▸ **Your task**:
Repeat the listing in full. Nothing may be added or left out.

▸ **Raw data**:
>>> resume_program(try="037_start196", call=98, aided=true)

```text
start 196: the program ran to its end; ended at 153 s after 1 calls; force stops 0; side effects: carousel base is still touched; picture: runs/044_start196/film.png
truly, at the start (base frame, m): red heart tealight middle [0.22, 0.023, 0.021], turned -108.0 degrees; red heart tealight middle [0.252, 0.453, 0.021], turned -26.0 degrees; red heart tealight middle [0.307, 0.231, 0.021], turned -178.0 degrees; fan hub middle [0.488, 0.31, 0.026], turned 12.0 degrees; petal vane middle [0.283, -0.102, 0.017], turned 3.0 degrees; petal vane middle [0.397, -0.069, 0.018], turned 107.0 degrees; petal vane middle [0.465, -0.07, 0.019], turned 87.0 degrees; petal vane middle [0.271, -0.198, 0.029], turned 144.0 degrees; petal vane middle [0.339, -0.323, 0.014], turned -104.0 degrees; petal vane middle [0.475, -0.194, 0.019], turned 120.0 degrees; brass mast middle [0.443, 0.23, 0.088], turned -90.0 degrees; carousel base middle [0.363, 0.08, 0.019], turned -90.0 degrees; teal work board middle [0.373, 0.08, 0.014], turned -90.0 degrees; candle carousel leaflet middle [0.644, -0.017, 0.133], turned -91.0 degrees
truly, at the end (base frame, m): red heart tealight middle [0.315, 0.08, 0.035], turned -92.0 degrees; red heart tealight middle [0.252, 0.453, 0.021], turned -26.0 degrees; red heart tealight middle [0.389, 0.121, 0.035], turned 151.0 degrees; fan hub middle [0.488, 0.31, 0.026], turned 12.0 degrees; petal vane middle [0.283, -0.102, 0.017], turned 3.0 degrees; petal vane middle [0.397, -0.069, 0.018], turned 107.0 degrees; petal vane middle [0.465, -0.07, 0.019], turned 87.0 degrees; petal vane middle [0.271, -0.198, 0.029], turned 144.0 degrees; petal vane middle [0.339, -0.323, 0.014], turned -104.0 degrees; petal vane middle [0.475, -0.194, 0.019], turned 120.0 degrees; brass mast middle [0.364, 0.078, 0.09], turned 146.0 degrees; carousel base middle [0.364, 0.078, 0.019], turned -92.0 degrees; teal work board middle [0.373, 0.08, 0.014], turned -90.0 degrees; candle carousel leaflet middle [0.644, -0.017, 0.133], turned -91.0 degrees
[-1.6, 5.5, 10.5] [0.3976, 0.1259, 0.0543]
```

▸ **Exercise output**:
>>> resume_program(try="037_start196", call=98, aided=true)

```text
start 196: the program ran to its end; ended at 153 s after 1 calls; force stops 0; side effects: carousel base is still touched; picture: runs/044_start196/film.png
truly, at the start (base frame, m): red heart tealight middle [0.22, 0.023, 0.021], turned -108.0 degrees; red heart tealight middle [0.252, 0.453, 0.021], turned -26.0 degrees; red heart tealight middle [0.307, 0.231, 0.021], turned -178.0 degrees; fan hub middle [0.488, 0.31, 0.026], turned 12.0 degrees; petal vane middle [0.283, -0.102, 0.017], turned 3.0 degrees; petal vane middle [0.397, -0.069, 0.018], turned 107.0 degrees; petal vane middle [0.465, -0.07, 0.019], turned 87.0 degrees; petal vane middle [0.271, -0.198, 0.029], turned 144.0 degrees; petal vane middle [0.339, -0.323, 0.014], turned -104.0 degrees; petal vane middle [0.475, -0.194, 0.019], turned 120.0 degrees; brass mast middle [0.443, 0.23, 0.088], turned -90.0 degrees; carousel base middle [0.363, 0.08, 0.019], turned -90.0 degrees; teal work board middle [0.373, 0.08, 0.014], turned -90.0 degrees; candle carousel leaflet middle [0.644, -0.017, 0.133], turned -91.0 degrees
truly, at the end (base frame, m): red heart tealight middle [0.315, 0.08, 0.035], turned -92.0 degrees; red heart tealight middle [0.252, 0.453, 0.021], turned -26.0 degrees; red heart tealight middle [0.389, 0.121, 0.035], turned 151.0 degrees; fan hub middle [0.488, 0.31, 0.026], turned 12.0 degrees; petal vane middle [0.283, -0.102, 0.017], turned 3.0 degrees; petal vane middle [0.397, -0.069, 0.018], turned 107.0 degrees; petal vane middle [0.465, -0.07, 0.019], turned 87.0 degrees; petal vane middle [0.271, -0.198, 0.029], turned 144.0 degrees; petal vane middle [0.339, -0.323, 0.014], turned -104.0 degrees; petal vane middle [0.475, -0.194, 0.019], turned 120.0 degrees; brass mast middle [0.364, 0.078, 0.09], turned 146.0 degrees; carousel base middle [0.364, 0.078, 0.019], turned -92.0 degrees; teal work board middle [0.373, 0.08, 0.014], turned -90.0 degrees; candle carousel leaflet middle [0.644, -0.017, 0.133], turned -91.0 degrees
[-1.6, 5.5, 10.5] [0.3976, 0.1259, 0.0543]
```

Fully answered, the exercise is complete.